Trevor Hancock: The practice of planetary health care in British Columbia begins with hospital food waste
Many people, including healthcare professionals, are surprised that the healthcare system has a large ecological footprint. But as I noted last week, if the global health system was a country, its carbon emissions would have made it the fifth-largest emitter on the planet, according to a 2019 report from Health Care Without Harm.
But climate change caused by emissions from the health sector is causing not only environmental damage, but also damage to human health. And this is a direct violation of one of the fundamental principles of medicine, enshrined in the Hippocratic Oath, to do no harm; hence the need for safe health care.
Of course, climate change is not the only environmental and health damage that the health system creates. For example, the Green Hospital Scorecard, a program of the Canadian Coalition for Green Healthcare (founded 20 years ago), is used by hospitals to assess their policies and actions on energy use and water, pollution prevention and waste management, transport, health food systems and climate change, as well as business leadership.
So now that Canada has signed at COP26 the global commitment to create sustainable, low-carbon health systems, we must look to the provinces, who actually run the health system, to scale up and take action in this wide range of problems.
Here in British Columbia, some steps are already underway. The province’s July 2021 mandate letters to health authorities make addressing climate change one of the five core principles that will inform their policies and programs.
In particular, they should reduce their buildings’ emissions by 50% and their fleet emissions by 40% by 2030, as part of the CleanBC plan. But British Columbia will need to go much further to identify and tackle the full range of environmentally responsible health care practices that are needed.
So I was delighted to learn recently that UBC has created a Planetary Health Care Lab led by Dr. Andrea MacNeill, a cancer surgeon at Vancouver General Hospital, who is passionately committed to reducing the environmental and health impacts of health care.
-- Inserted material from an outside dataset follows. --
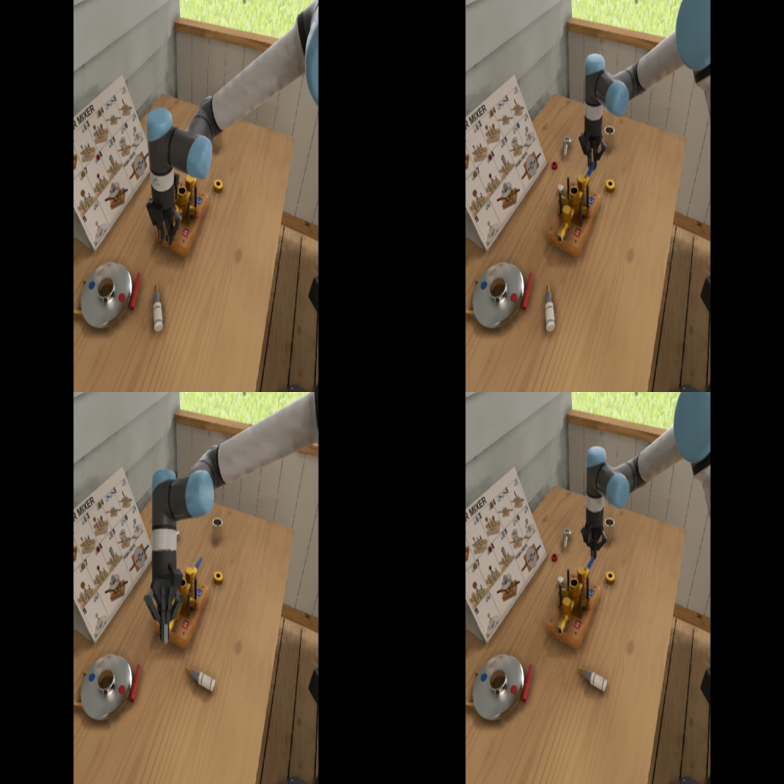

She also holds the newly created position of Medical Director of Planetary Health for Vancouver Coastal Health. The lab is an interdisciplinary research collaboration dedicated to building health systems that promote both human and planetary health.
In an April statement, UBC noted that the lab “will tackle everything from Âfrom food-related pollution in hospitals and unnecessary testing and treatment of patients to emissions from the medical supply chain.
Over time, according to the lab, this will involve “integrating planetary health care into health system structures (eg, hospital accreditation, quality reporting, supply chain)” in order that they simply become part of daily practice.
A key area the lab will examine is health system food services, which make up a large part of the sector’s footprint and generate a lot of food waste, as it does at the household level. More environmentally sustainable food will also have significant direct health benefits for patients and staff.
Another area is the supply chain, which accounts for about 80 percent of healthcare carbon emissions. Requiring the adoption of a ‘circular economy’ approach throughout the supply chain could thus significantly reduce the consumption and depletion of natural resources, as well as emissions, waste and pollution.
The lab will also examine the environmental and health benefits of âvirtual care,â which already save patients millions of miles of travel each year.
Vancouver Coastal Health’s new Planetary Health initiative is complemented by the work of its Energy and Environmental Sustainability team, which works on, among other things, active and clean transportation and reducing energy and water consumption, emissions emissions, waste generation and the use of toxic chemicals.
Then there’s GreenCare, which unites the efforts of the four Lower Mainland health organizations (Vancouver Coastal Health, Fraser Health, Providence Health, and Provincial Health Services Authority). Their 2020 environmental performance dashboard highlights significant reductions in greenhouse gas emissions intensity, water consumption and waste generation across the four health authorities.
It’s a good start. Now we need it to become provincial, with planetary health offices at the provincial level as well as in all health authorities.
Dr Trevor Hancock is a retired professor and senior researcher in the School of Public Health and Social Policy at the University of Victoria.